RIO PRETO: MUNICÍPIO DE INGRESSO DO CAFEEIRO EM MINAS GERAIS!

Blog Rio Preto Noutros Tempos - por Rodrigo Magalhães*

Escravos na colheita de café (1882). Fotografia de Marc Ferrez.

O elemento mais icônico do Vale do Rio Preto é o café. Ele está presente na maioria dos brasões dos municípios situados nessa região, como no de Rio Preto, território por onde penetrou o café no estado de Minas Gerais, no final do século 18.

A famosa rubiácea foi a principal responsável pela colocação da região em posição destacada na história imperial brasileira, época em que o seu território serviu de palco para extraordinária produção cafeeira, considerada uma das maiores do país e do mundo. Por isso recebeu o nome de Vale do Café!


O primeiro pé de café das Minas Gerais

                Devido à proximidade ao território fluminense do município de Resende, onde o arbusto penetrou ainda nos anos 1700 e que também é banhado pelo rio Preto, o solo de Rio Preto entrou para a história nacional como aquele que abrigou a pioneira muda do hoje tradicional e famoso café em Minas Gerais.

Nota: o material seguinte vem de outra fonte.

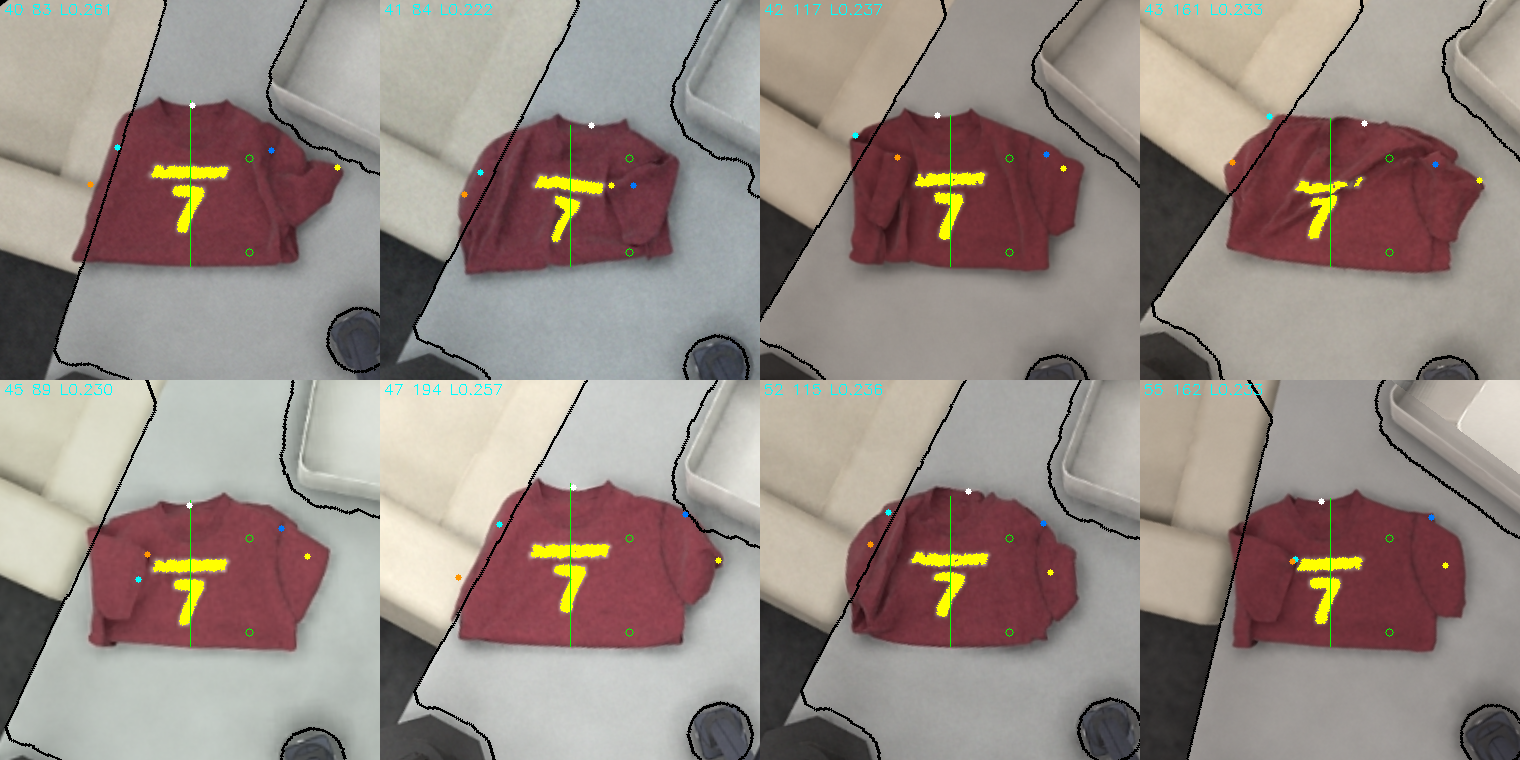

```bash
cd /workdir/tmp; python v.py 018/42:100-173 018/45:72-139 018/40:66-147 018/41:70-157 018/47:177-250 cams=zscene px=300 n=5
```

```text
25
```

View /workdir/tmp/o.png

 “(...) No Rincão do Rio Preto é que se plantou o primeiro pé de café, na então Província de Minas Geraes” – registrou o pesquisador José Marinho de Araújo, membro do Instituto Histórico e Geográfico de Minas Gerais. Essa informação de incontestável valor histórico também é citada por diversos outros autores como Daniel de Carvalho, Basílio de Magalhães e, especialmente, Hildebrando de Magalhães, além de publicações diversas de órgãos mineiros e nacionais.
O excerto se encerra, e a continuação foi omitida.